Seluruh responden memerah dengan tangan, sebanyak 71.43% peternak menggunakan metode whole hand dan 28.57% peternak menggunakan metode strip hand. Teknik pemerahan whole hand dapat menghasilkan susu lebih banyak, mengurangi pencemaran mikroorganisme, dan mengurangi perlukaan puting. Perlukaan puting merupakan predisposisi terjadinya mastitis (Sudarwanto 1998).

Seluruh responden (100%) menggunakan bahan pelicin (vaseline) pada saat memerah.
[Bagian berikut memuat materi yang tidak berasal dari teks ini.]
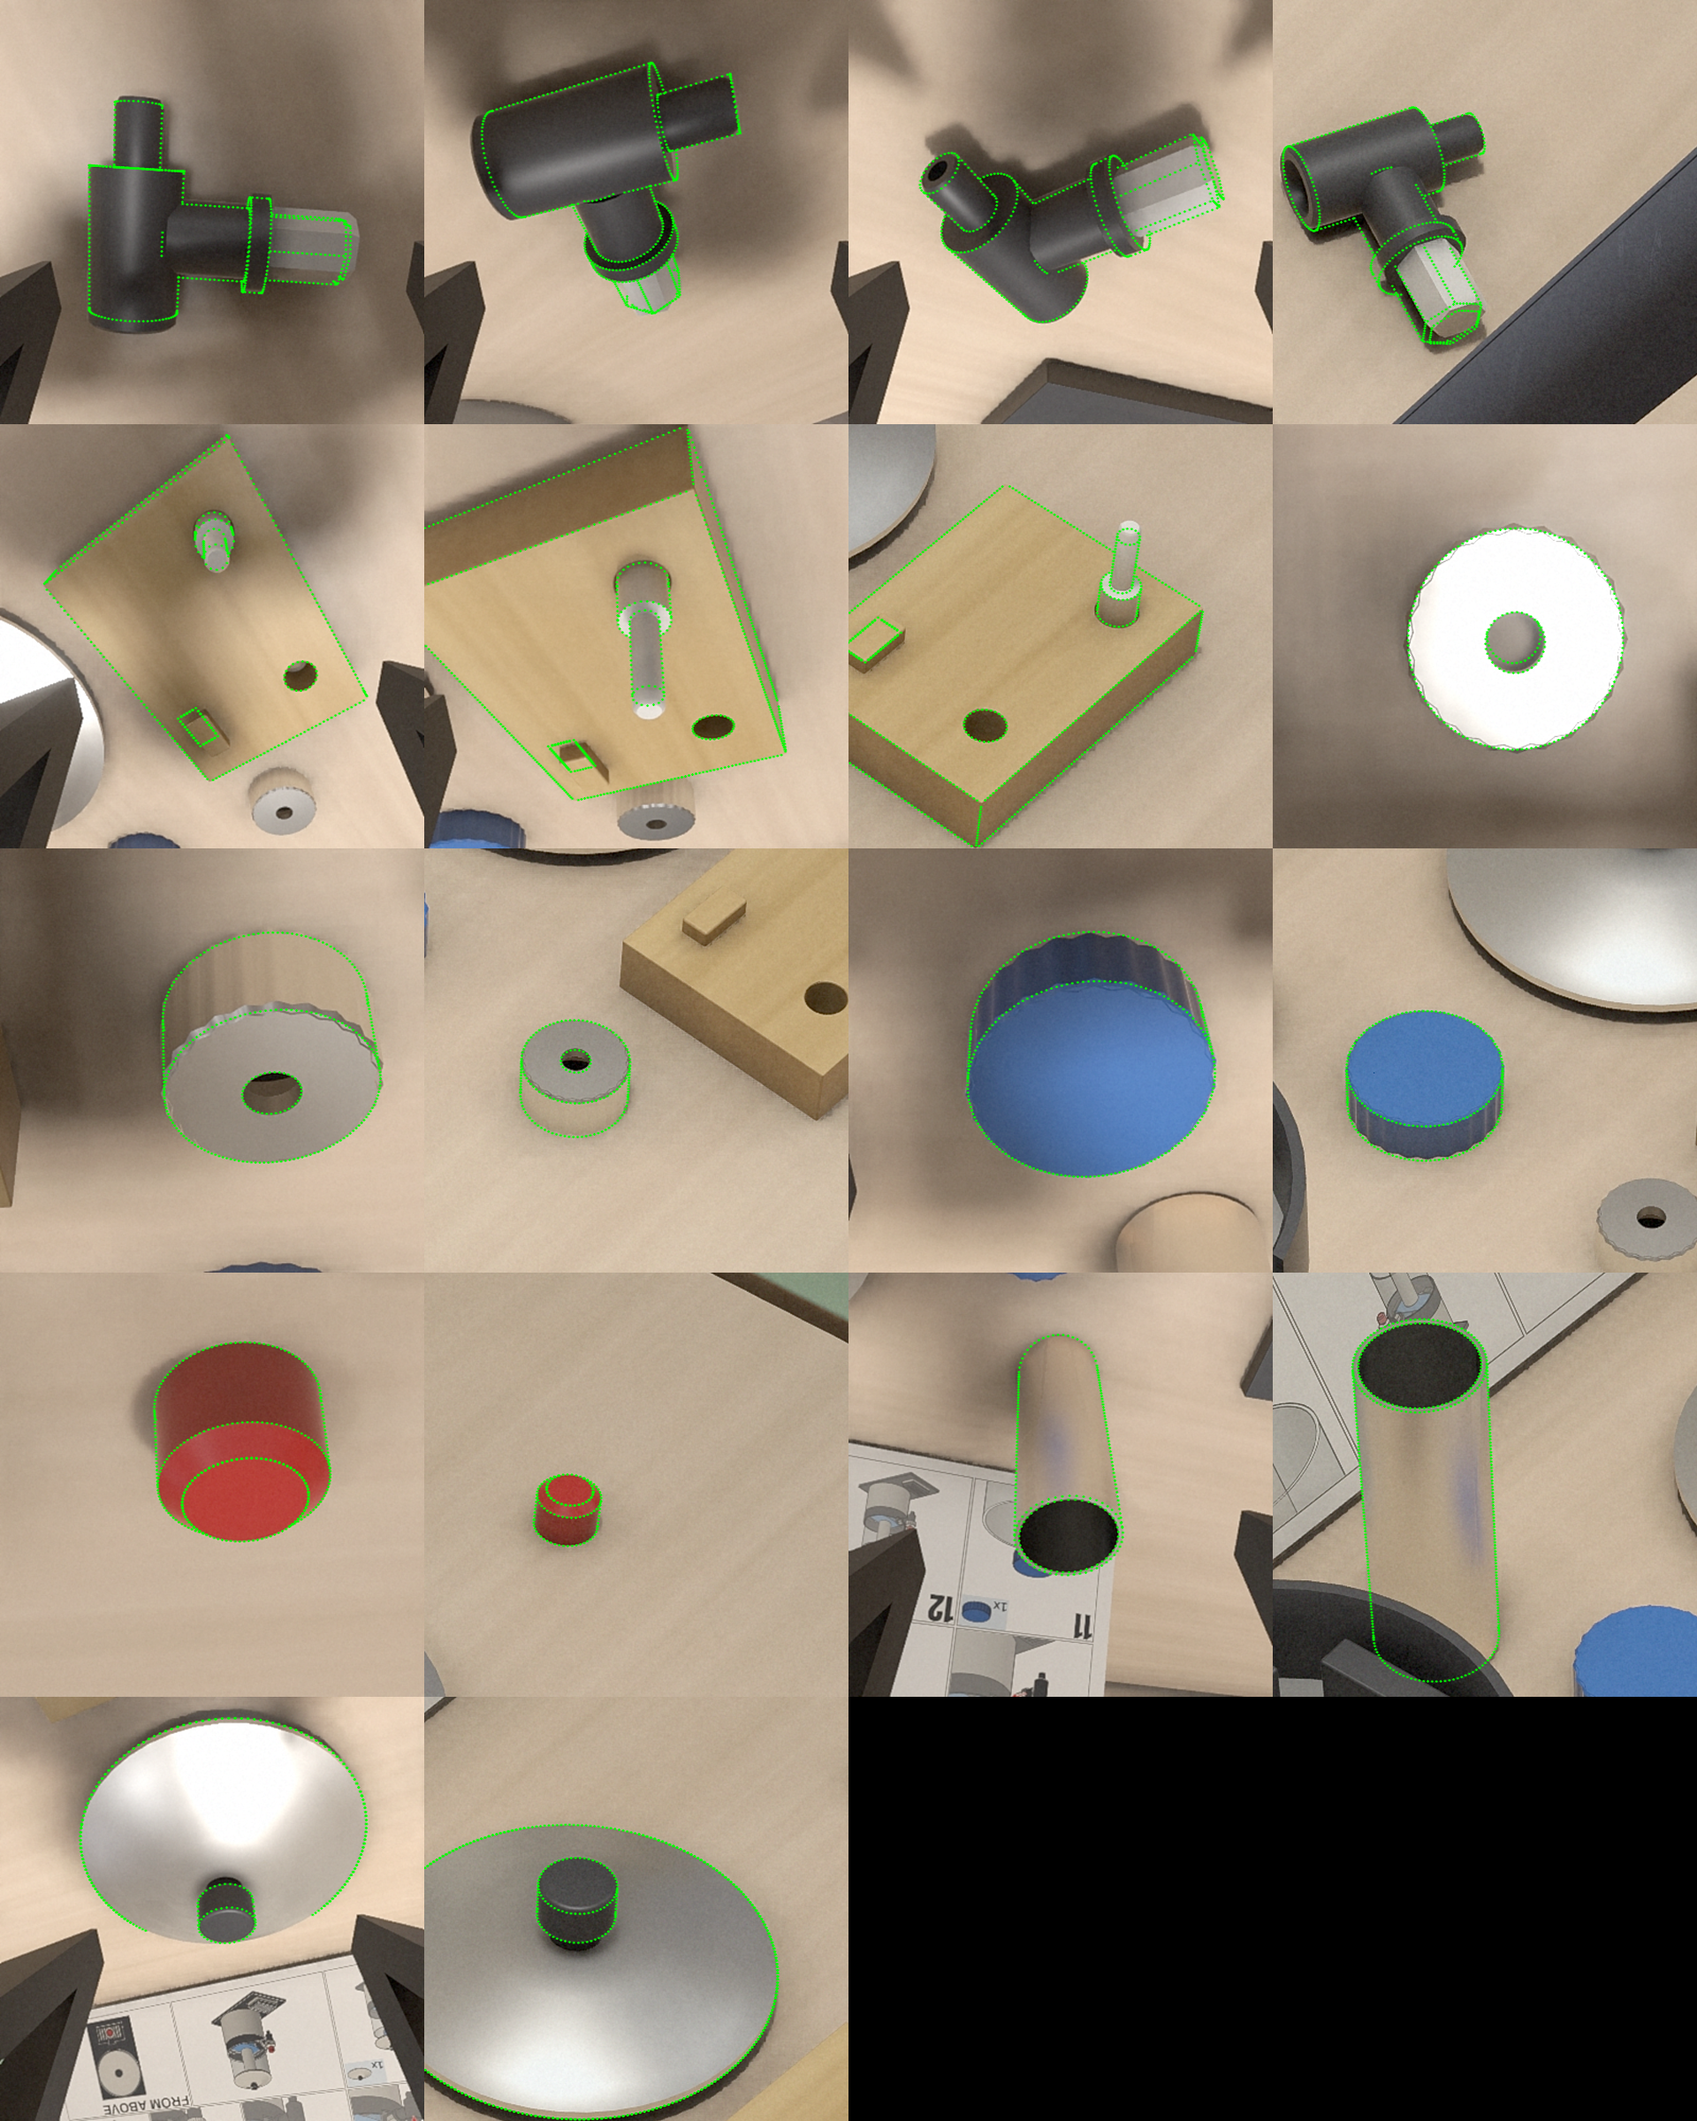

Penggunaan vaselin sebagai alat pelicin dan digunakan secara bersama-sama untuk semua sapi pada peternakan merupakan faktor predisposisi munculnya mastitis subklinis. Hidayat et al. (2002), yang diacu dalam Akilah (2008) menjelaskan selama pemerahan jangan menggunakan vaselin karena vaselin akan menutupi permukaan puting, bila terus menerus menggunakan pelicin (vaselin), penularan penyakit sulit dihindari.